Ecoutez, vous venez à peine de prédire la mort de la C14 et vous me demandez juste après si ce cadavre que vous déclarez en sursis ferait son entrée au gouvernement de Faure Gnassingbé ? Je vous fais observer que c’est vous-même qui reconnaissez là, que non seulement la C14 est debout, bien debout, mais aussi et surtout qu’elle est une force incontournable que le régime cherche à casser depuis des mois ou à défaut, à dompter par tous les moyens. Vous me demandez si la C14 va rentrer dans un gouvernement de Faure Gnassingbé, après des élections frauduleuses ? Mais monsieur, c’est une vieille recette réchauffée qui n’attirerait aucune opposition digne de ce nom ! La sagesse voudrait que le Chef de l’Etat dans un sursaut d’orgueil prenne conscience de ce que les élections du 20 décembre n’ont fait que compliquer la crise que nous traversons et réalise que la solution se trouve dans la mise en place d’une transition pour opérer de manière consensuelle les réformes toujours attendues par les populations, et pour préparer de manière consensuelle de vraies élections démocratiques et transparentes dont seuls les résultats seront susceptibles de permettre une sortie de crise.

Quelle lecture faites-vous du scrutin ? Résultats, taux de participation, etc…

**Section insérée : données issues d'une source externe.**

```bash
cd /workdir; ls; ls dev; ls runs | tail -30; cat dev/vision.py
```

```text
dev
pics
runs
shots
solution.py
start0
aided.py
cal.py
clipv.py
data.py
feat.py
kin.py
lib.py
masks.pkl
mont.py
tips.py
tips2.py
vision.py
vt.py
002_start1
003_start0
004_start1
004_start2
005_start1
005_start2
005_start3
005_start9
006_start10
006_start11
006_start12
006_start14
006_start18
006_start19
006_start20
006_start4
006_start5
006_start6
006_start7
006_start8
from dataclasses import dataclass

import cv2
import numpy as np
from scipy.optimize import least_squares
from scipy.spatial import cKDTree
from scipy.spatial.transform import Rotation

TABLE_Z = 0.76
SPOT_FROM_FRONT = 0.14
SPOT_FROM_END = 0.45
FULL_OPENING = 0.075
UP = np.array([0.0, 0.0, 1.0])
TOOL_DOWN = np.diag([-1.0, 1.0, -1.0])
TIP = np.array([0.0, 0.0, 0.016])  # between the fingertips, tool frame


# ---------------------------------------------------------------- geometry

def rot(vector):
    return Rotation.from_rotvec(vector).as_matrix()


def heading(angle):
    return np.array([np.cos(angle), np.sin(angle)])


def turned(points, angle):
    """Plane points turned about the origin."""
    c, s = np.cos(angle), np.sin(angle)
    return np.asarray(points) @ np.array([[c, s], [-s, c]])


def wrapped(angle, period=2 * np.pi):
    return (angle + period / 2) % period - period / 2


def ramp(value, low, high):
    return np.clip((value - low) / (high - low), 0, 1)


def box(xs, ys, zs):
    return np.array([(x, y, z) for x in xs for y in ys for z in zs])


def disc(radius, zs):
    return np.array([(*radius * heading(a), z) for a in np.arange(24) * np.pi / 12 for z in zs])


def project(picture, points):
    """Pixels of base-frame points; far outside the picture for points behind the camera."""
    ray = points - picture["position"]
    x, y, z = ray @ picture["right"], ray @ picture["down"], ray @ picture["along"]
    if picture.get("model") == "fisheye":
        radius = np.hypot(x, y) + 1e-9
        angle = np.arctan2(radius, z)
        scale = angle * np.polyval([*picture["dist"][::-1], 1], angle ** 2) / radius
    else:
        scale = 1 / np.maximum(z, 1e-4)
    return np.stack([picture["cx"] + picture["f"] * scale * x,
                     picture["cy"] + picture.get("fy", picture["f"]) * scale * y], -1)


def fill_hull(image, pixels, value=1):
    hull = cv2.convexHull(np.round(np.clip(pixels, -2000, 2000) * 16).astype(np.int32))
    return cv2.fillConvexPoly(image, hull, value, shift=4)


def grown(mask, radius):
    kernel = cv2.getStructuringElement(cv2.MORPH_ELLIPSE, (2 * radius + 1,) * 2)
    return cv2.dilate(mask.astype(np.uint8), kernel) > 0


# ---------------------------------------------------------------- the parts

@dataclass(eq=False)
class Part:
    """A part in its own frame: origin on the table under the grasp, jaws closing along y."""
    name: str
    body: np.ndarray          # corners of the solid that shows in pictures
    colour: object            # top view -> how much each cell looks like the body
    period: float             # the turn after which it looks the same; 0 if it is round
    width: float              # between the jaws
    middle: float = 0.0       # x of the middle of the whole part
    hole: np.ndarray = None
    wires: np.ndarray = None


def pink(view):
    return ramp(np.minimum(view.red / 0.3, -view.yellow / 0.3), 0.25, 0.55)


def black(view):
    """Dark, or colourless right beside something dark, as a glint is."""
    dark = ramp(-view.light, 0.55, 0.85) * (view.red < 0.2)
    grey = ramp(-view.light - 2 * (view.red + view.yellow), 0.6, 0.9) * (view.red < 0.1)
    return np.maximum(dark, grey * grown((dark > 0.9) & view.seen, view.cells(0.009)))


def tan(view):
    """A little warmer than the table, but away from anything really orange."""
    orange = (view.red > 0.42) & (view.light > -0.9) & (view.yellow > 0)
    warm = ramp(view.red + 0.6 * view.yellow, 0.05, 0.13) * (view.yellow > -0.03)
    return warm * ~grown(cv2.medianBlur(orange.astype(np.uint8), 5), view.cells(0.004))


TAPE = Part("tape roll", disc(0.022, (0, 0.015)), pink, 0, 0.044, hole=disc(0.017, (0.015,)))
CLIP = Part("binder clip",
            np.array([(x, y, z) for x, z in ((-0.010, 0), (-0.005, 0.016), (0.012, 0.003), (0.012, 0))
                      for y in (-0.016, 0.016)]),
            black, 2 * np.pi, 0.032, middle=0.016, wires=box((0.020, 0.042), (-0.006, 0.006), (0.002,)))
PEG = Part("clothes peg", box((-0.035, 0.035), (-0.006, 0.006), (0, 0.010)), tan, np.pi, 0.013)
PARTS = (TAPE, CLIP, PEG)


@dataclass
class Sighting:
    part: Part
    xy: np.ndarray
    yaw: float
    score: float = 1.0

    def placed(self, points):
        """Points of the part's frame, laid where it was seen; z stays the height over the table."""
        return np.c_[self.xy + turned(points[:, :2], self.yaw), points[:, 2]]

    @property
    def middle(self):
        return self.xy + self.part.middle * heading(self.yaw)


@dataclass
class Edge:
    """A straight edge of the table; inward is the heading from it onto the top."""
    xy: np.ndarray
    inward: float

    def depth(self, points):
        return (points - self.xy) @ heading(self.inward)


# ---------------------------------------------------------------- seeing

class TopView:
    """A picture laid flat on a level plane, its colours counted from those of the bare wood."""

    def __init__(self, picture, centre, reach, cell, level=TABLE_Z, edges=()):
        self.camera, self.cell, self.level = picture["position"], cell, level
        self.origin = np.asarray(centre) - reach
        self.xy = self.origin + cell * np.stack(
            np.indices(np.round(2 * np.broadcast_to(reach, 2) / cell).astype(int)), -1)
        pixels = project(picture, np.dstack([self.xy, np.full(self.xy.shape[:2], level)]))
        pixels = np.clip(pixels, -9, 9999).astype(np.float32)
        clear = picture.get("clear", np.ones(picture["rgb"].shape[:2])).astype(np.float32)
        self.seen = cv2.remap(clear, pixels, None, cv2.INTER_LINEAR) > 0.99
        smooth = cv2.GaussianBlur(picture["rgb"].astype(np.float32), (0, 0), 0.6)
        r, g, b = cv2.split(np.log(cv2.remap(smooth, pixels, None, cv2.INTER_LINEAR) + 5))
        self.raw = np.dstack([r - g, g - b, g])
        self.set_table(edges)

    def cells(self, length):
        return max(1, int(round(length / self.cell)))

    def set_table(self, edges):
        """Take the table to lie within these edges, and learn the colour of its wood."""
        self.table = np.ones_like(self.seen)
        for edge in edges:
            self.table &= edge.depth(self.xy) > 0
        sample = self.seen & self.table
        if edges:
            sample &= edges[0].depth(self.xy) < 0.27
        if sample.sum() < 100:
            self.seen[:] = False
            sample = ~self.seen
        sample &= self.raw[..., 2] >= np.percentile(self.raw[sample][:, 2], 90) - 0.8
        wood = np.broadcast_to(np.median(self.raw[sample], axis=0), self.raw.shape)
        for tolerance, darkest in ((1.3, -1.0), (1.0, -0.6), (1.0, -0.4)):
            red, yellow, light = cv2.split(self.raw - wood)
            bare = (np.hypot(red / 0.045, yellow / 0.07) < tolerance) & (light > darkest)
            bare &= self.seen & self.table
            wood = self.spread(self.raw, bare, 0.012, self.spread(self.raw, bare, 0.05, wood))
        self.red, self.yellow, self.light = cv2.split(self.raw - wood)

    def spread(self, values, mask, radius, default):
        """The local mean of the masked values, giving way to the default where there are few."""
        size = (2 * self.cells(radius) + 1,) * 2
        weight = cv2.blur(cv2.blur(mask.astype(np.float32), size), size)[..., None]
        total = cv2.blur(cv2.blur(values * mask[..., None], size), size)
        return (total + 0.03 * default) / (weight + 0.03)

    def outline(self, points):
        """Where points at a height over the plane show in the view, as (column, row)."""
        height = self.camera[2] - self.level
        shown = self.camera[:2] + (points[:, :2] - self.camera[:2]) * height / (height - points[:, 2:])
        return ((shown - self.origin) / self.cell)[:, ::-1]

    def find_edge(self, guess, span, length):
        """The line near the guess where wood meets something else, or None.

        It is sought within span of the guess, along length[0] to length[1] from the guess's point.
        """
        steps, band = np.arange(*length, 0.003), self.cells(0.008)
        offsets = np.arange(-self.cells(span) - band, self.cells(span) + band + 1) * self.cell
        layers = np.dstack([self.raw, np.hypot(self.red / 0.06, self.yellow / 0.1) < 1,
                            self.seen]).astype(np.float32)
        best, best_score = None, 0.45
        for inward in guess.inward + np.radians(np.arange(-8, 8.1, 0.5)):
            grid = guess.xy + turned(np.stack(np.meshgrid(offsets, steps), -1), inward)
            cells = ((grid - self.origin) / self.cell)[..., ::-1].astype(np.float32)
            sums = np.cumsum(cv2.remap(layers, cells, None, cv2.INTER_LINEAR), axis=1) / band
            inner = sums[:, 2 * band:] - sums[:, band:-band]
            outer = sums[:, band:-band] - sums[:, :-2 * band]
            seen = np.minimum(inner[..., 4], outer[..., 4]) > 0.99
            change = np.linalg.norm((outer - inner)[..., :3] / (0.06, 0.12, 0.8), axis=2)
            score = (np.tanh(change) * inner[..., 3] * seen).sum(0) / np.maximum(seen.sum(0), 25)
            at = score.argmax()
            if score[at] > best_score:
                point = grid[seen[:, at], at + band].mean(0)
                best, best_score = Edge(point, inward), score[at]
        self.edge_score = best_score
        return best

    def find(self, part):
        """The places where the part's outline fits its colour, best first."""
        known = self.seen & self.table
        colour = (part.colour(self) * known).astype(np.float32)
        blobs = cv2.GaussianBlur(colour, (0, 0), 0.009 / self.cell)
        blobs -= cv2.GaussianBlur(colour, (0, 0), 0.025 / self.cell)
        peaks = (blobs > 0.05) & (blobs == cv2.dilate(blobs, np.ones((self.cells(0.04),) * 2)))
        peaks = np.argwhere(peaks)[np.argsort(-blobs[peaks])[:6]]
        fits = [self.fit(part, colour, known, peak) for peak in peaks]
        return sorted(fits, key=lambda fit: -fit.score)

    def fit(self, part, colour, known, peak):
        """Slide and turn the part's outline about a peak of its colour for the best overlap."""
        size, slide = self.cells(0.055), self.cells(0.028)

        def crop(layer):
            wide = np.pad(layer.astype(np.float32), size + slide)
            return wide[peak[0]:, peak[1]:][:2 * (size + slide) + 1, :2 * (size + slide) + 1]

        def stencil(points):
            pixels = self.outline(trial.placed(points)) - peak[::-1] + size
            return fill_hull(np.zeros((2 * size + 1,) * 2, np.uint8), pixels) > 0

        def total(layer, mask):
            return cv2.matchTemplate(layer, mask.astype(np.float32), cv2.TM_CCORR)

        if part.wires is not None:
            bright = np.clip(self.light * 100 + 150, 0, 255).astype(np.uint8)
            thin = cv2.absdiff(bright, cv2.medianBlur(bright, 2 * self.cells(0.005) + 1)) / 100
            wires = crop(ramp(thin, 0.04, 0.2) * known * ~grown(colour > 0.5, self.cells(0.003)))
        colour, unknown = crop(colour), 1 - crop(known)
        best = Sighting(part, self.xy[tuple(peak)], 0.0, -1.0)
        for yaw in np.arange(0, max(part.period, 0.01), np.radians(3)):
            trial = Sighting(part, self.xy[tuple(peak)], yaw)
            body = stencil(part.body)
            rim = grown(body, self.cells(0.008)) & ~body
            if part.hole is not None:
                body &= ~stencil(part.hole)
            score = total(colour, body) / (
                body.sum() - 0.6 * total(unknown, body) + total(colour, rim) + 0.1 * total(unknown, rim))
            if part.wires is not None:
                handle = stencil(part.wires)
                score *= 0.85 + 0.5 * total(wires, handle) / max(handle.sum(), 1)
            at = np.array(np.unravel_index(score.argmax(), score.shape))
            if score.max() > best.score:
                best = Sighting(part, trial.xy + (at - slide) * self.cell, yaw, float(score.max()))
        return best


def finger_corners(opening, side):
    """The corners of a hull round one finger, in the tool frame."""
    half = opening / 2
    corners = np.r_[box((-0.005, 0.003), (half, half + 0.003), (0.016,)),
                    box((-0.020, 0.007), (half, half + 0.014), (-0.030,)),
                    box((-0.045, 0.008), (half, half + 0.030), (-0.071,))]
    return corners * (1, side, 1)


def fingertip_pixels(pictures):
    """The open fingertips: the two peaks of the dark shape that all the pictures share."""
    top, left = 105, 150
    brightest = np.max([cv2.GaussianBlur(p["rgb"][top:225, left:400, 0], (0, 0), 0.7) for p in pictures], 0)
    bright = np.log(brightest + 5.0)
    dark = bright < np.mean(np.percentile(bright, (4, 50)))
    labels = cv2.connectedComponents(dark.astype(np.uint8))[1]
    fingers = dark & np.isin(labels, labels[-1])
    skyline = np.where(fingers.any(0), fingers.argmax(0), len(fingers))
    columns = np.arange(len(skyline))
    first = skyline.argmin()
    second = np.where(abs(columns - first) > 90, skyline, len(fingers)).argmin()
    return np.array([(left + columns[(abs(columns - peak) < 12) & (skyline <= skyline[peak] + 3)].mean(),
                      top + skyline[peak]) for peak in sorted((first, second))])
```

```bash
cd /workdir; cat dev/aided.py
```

La lecture que je fais de ce scrutin ? La même que le régime qui l’a voulu et organisé envers et contre tous, malgré les apparences qu’il se donne : un fiasco pour les initiateurs qui ont essuyé un rejet massif par les populations. Oui, le taux de participation qui avoisine à peine 10% des inscrits est un indicateur qui laisse présager d’un futur sombre si le régime ne se ressaisit pas pour faire face à la réalité. Un autre indicateur qui devrait faire réfléchir le régime est le taux de bulletins nuls surtout au niveau des corps habillées, la seule frange de la population qui s’est exprimée à 100% ; ce taux disais-je, démontre que le seul pilier de ce régime cinquantenaire n’arrête pas de se lézarder. Voilà quelques-unes des réalités que le régime veut cacher. Mais il est difficile de cacher le soleil avec une main. Pour le reste chacun sait que les résultats proclamés étaient connus avant le vote, y compris le chef de file de l’opposition maison. Il est inutile de commenter un fait sans enjeux.

A quoi les Togolais doivent s’attendre dans les semaines et les mois à venir ?

Cette question vous devez l’adresser aux tenants du régime qui après la parodie d’élection, espèrent contenir la colère populaire en déclenchant ici et là des opérations d’intimidations menées par des militaires et en orchestrant une grotesque et coûteuse campagne de lynchage médiatique de l’opposition. Vous savez, les togolais ne se sont réveillés un matin d’août 2017 pour aller se coucher un soir de décembre 2018 comme si rien ne s’était passé depuis plus d’un an. Les faits sont têtus et les mêmes causes génèrent toujours les mêmes effets ? Ce régime le sait mieux que nous. Il sait que les togolais attendent la première occasion pour lui rappeler que c’est eux qui vivent les conséquences de sa gouvernance économique et politique calamiteuse et c’est encore eux qui subiront les lois iniques de son assemblée nationale monocolore où siègeront les 91 députés nommés.

Par contre, ce régime ignore toujours que ce n’est pas avec la ruse et la repressions qu’on tue des idées et les aspirations profondes d’un peuple. Si tel était le cas il n’aurait jamais connu un 5 octobre 1990 et encore moins un 19 août 2017. Pour notre part à la C14, il est certain que les togolais sont fatigués de ce régime et ils le lui ont encore signifié ce 20 décembre 2018. Nous leur réitérons notre engagement et notre détermination à rester avec eux ; autrement dit notre objectif reste le même et nous nous organisons pour résister, car la lutte d’un peuple est invincible.